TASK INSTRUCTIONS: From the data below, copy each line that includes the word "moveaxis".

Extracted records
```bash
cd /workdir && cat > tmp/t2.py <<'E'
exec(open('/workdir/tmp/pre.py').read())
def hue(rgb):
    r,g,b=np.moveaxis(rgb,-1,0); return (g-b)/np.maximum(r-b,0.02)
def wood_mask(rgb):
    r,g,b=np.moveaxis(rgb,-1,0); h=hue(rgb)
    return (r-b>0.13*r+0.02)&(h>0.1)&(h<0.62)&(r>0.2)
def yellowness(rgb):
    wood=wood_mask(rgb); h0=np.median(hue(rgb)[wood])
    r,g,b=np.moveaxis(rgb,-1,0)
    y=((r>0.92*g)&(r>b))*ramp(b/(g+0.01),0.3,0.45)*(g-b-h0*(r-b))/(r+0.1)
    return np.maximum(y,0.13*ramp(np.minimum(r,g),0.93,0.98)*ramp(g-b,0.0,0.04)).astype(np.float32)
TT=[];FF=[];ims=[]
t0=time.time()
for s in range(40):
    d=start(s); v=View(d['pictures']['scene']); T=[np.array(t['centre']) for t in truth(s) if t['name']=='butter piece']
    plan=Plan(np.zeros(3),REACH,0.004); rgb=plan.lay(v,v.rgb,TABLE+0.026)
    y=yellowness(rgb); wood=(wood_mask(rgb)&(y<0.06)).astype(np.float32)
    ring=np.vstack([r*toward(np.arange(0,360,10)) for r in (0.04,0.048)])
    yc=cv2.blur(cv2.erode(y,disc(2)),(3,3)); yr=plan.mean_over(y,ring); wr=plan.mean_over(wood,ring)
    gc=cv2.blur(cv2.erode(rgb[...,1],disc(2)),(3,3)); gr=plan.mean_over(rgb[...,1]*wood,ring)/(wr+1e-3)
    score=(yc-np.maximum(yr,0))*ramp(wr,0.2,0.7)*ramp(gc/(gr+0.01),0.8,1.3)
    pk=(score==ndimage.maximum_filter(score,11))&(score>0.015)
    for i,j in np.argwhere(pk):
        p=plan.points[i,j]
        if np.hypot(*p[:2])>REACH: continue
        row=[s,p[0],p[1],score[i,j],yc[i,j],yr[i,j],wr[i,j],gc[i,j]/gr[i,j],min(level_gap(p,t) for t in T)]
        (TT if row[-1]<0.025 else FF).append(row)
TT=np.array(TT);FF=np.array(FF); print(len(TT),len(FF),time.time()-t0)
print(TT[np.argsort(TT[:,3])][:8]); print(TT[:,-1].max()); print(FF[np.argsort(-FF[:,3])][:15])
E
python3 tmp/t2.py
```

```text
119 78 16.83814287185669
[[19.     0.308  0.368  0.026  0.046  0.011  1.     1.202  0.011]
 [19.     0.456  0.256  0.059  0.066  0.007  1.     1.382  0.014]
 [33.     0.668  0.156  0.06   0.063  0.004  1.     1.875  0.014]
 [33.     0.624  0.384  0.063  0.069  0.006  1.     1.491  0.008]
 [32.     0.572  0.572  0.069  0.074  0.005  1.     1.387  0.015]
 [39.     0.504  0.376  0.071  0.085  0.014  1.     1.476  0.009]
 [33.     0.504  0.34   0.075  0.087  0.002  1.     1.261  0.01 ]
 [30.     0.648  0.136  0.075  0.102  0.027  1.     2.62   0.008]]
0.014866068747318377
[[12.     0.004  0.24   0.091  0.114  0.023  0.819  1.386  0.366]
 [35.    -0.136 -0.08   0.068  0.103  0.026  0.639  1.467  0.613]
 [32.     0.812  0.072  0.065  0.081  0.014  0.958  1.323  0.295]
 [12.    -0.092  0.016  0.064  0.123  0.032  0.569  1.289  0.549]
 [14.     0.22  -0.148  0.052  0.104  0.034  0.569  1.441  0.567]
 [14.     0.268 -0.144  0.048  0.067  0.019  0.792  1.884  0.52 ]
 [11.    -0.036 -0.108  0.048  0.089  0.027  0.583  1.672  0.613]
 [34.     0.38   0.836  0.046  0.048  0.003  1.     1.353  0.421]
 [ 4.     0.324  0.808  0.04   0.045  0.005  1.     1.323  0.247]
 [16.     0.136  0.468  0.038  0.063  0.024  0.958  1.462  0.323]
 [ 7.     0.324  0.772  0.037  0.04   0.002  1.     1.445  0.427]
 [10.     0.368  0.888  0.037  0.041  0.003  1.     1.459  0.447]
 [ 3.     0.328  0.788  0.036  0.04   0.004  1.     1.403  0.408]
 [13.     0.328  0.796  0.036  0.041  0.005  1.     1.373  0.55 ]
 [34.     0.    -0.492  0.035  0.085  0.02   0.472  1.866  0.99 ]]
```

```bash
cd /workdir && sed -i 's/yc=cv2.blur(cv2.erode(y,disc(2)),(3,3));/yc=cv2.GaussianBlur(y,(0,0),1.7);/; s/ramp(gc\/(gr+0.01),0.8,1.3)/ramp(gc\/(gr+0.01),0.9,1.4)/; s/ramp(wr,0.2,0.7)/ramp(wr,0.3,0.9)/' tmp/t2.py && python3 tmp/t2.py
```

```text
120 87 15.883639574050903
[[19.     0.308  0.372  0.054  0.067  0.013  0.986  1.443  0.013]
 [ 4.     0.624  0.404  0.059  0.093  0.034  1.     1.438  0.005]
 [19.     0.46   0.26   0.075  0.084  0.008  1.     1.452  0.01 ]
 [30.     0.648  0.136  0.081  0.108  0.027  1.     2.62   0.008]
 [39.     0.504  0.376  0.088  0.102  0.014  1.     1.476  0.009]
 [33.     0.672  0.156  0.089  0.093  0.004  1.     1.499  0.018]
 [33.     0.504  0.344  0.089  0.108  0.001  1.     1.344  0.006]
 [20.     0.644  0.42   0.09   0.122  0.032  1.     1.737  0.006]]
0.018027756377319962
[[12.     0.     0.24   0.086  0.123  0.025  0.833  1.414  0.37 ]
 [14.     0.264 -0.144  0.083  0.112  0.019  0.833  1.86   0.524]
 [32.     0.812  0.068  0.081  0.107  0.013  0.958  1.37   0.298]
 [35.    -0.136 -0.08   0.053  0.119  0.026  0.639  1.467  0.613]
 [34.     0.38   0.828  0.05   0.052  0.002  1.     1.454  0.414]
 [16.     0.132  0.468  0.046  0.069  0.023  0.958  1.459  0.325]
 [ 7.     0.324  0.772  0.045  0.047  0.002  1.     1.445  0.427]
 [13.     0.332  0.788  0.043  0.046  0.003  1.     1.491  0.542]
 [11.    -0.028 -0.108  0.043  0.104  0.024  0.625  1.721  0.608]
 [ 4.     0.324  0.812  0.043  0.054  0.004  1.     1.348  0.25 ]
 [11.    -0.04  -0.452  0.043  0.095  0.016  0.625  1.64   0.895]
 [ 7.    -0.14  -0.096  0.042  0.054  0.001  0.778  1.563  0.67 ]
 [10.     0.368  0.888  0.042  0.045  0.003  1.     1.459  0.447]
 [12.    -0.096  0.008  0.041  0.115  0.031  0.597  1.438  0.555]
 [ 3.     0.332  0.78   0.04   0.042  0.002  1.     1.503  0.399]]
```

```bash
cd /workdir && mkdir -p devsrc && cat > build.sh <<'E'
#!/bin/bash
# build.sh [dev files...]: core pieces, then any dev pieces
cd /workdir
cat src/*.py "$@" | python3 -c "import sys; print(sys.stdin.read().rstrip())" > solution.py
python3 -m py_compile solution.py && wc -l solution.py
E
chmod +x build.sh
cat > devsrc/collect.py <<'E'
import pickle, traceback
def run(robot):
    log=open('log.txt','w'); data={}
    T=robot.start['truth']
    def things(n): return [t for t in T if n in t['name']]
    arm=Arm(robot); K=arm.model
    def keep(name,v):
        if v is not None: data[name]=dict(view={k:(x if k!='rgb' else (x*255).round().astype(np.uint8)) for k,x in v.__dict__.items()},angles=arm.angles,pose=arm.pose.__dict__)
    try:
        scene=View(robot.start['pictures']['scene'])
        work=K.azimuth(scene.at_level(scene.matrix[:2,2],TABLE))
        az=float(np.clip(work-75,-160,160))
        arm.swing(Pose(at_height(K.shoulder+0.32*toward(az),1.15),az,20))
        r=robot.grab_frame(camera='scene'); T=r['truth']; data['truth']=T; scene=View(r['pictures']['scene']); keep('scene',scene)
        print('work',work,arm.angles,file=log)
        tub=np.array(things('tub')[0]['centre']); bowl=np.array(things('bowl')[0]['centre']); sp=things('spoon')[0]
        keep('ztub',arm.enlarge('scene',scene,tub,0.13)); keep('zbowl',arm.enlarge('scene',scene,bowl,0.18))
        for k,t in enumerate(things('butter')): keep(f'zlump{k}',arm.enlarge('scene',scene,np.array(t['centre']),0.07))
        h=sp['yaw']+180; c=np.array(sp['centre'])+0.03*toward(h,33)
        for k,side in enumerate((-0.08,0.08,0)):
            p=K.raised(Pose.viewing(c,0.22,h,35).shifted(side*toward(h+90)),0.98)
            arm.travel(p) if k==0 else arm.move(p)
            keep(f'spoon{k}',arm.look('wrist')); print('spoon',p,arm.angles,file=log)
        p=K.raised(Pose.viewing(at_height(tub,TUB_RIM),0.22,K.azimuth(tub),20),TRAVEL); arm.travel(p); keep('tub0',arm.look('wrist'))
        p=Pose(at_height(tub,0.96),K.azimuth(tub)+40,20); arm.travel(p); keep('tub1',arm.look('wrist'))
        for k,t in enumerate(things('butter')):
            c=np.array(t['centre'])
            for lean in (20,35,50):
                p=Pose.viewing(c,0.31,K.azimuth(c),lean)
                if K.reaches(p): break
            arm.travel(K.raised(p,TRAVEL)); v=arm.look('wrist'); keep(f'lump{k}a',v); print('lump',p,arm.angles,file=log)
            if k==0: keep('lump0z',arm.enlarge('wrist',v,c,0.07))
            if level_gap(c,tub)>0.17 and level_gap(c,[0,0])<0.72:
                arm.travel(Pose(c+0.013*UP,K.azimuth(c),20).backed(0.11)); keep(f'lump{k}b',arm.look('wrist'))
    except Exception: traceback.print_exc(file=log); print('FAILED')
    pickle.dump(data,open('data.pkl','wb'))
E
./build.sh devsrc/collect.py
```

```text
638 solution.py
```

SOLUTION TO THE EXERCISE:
    r,g,b=np.moveaxis(rgb,-1,0); return (g-b)/np.maximum(r-b,0.02)
    r,g,b=np.moveaxis(rgb,-1,0); h=hue(rgb)
    r,g,b=np.moveaxis(rgb,-1,0)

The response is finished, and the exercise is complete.